Le Fonds africain pour la science, la technologie et l’innovation

Le Fonds africain pour la science, la technologie et l’innovation
  • PubliéSeptember 1, 2022

Un fonds financé par la Banque africaine de développement viendra compléter le programme Japan Africa Dream Scholarship qui octroie des bourses de deux ans à des étudiants africains pour leur permettre de poursuivre études de troisième cycle.

 

Lors de la récente TICAD (Conférence de Tokyo sur le développement) qui s’est tenu à Tunis le week-end du 27 août, le président de la Banque africaine de développement a chaudement félicité les promoteurs du programme Japan Africa Dream Scholarship.

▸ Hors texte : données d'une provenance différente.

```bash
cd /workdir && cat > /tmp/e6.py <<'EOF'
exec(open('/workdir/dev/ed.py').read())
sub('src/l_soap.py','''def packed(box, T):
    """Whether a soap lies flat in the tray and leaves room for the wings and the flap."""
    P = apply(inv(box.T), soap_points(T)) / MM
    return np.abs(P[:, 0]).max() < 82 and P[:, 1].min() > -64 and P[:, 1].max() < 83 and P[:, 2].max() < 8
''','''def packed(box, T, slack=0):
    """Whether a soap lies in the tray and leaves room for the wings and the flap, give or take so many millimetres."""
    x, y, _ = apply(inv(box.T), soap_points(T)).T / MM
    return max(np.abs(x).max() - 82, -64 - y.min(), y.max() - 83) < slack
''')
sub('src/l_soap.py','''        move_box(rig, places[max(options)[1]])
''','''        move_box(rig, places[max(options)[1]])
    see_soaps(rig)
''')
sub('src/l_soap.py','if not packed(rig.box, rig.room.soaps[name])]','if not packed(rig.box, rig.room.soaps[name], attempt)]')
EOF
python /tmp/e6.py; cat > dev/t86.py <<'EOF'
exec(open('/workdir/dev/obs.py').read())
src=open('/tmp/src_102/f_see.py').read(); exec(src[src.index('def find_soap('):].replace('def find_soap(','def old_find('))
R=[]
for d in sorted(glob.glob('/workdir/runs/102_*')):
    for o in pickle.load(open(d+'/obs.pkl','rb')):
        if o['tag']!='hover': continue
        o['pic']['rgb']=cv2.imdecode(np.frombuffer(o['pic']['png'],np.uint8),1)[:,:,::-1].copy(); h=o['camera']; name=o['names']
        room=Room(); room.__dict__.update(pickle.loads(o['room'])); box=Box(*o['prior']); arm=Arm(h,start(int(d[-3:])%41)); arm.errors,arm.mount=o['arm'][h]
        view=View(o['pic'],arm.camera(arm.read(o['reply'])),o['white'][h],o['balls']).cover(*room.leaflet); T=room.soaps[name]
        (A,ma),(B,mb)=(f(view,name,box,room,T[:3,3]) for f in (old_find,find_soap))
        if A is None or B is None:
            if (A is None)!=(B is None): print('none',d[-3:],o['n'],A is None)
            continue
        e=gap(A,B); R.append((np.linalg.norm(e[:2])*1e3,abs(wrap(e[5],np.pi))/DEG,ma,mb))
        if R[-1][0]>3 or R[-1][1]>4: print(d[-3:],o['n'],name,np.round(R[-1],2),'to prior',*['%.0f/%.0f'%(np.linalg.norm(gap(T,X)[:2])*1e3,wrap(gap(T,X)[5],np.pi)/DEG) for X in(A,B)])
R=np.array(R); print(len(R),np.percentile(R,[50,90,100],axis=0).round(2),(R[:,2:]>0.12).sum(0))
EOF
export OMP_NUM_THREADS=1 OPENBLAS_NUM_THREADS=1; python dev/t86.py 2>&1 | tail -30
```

Ce programme est soutenu par le Japan Policy and Human Resources Development Grant, créé par la BAD et le gouvernement japonais. Il permet à des étudiants particulièrement brillants de poursuivre leurs études de troisième cycle dans des domaines de développement prioritaires sur le continent africain et au Japon.

Akinwumi Adesina qui s’était exprimé en marge de la TICAD par message vidéo, a annoncé que la BAD allait lancer le « Fonds africain pour l’éducation, la science, la technologie et l’innovation » afin de promouvoir des économies fondées sur la connaissance.

Le fonds servira de mécanisme de cofinancement continental pour aider les pays africains à construire des économies fondées sur l’innovation et la connaissance. 

Ce fonds « servira de mécanisme de cofinancement continental pour aider les pays africains à construire des économies fondées sur l’innovation et la connaissance », a déclaré le président Adesina devant plus de 200 participants connectés à l’événement, organisé par la BAD et la JICA (Agence japonaise de coopération internationale) sur le thème, « Intérêt des études au Japon pour les jeunes en Afrique et accélération du partenariat entre l’Afrique et le Japon ».         

« Je sollicite votre ferme soutien au Fonds africain pour l’éducation, la science, la technologie et l’innovation afin de créer des opportunités d’apprentissage académique pour de nombreux jeunes africains. Des initiatives telles que le programme Japan Africa Dream Scholarship ne sont qu’un commencement. Ensemble, nous avons une occasion unique d’offrir une éducation à des millions de jeunes. »

Lors de la table ronde organisée en marge de l’événement, la vice-présidente de la Banque chargée de l’Agriculture et du développement humain et social, Beth Dunford (photo), a expliqué que le partenariat entre l’Afrique et le Japon offrait la possibilité de développer les compétences des jeunes Africains et leur intégration sociale et professionnelle.

 

Valoriser les acquis

« Dans un monde qui devient de plus en plus un village planétaire, et ce, grâce à la révolution technologique, les établissements d’enseignement doivent impérativement préparer les étudiants de manière adéquate pour qu’ils puissent occuper un emploi à temps plein. »

Beth Dunford considère que le programme Japan Africa Dream Scholarship constitue « un exemple de la manière dont l’excellente collaboration avec le Japon aide les étudiants à accéder à des expériences éducatives de qualité ».

Et d’ajouter : « Il est essentiel que les diplômés du programme mettent en pratique les compétences et les connaissances acquises pour améliorer les conditions de vie de leur communauté d’origine. »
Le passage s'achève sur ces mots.